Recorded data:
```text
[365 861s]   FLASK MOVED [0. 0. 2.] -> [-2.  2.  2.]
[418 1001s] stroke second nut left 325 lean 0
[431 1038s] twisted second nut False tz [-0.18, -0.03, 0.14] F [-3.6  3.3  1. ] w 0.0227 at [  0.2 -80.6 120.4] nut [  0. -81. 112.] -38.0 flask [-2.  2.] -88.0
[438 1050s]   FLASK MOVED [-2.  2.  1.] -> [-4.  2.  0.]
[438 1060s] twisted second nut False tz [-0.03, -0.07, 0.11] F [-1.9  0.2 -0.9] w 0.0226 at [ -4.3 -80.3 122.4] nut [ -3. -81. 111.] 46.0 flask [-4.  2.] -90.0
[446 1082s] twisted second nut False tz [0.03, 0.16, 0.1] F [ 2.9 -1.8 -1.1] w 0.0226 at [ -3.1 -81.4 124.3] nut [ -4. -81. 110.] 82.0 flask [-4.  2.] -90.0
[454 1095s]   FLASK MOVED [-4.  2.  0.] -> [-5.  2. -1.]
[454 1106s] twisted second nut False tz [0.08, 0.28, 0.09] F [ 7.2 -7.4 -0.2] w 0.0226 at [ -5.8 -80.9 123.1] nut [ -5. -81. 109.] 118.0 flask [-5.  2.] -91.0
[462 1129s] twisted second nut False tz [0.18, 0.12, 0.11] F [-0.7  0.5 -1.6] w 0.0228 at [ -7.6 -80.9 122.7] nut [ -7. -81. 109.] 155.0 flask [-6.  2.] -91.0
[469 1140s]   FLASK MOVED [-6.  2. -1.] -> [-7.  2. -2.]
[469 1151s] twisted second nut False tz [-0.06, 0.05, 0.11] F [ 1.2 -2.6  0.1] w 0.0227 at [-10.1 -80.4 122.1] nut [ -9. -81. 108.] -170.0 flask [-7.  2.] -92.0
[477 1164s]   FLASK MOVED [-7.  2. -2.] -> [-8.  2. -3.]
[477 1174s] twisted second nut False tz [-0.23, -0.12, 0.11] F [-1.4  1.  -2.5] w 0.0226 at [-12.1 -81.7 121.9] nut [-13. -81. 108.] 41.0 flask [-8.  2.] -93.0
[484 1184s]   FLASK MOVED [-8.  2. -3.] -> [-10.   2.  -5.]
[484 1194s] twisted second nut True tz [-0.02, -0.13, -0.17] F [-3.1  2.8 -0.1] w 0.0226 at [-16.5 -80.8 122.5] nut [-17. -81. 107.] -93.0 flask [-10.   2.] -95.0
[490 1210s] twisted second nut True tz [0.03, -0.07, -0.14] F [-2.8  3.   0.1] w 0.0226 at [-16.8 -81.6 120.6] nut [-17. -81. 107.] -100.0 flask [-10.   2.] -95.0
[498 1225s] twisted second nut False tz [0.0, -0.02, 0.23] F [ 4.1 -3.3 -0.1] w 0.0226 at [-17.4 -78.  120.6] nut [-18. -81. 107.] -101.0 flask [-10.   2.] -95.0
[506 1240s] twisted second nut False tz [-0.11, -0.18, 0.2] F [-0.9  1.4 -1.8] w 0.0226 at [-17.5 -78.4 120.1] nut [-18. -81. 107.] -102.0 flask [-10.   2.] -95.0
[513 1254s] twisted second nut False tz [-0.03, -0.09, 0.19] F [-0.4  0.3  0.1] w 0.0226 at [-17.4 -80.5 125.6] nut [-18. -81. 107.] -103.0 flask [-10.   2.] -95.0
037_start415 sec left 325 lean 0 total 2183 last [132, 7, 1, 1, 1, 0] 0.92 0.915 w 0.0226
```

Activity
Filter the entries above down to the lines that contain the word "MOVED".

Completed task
[365 861s]   FLASK MOVED [0. 0. 2.] -> [-2.  2.  2.]
[438 1050s]   FLASK MOVED [-2.  2.  1.] -> [-4.  2.  0.]
[454 1095s]   FLASK MOVED [-4.  2.  0.] -> [-5.  2. -1.]
[469 1140s]   FLASK MOVED [-6.  2. -1.] -> [-7.  2. -2.]
[477 1164s]   FLASK MOVED [-7.  2. -2.] -> [-8.  2. -3.]
[484 1184s]   FLASK MOVED [-8.  2. -3.] -> [-10.   2.  -5.]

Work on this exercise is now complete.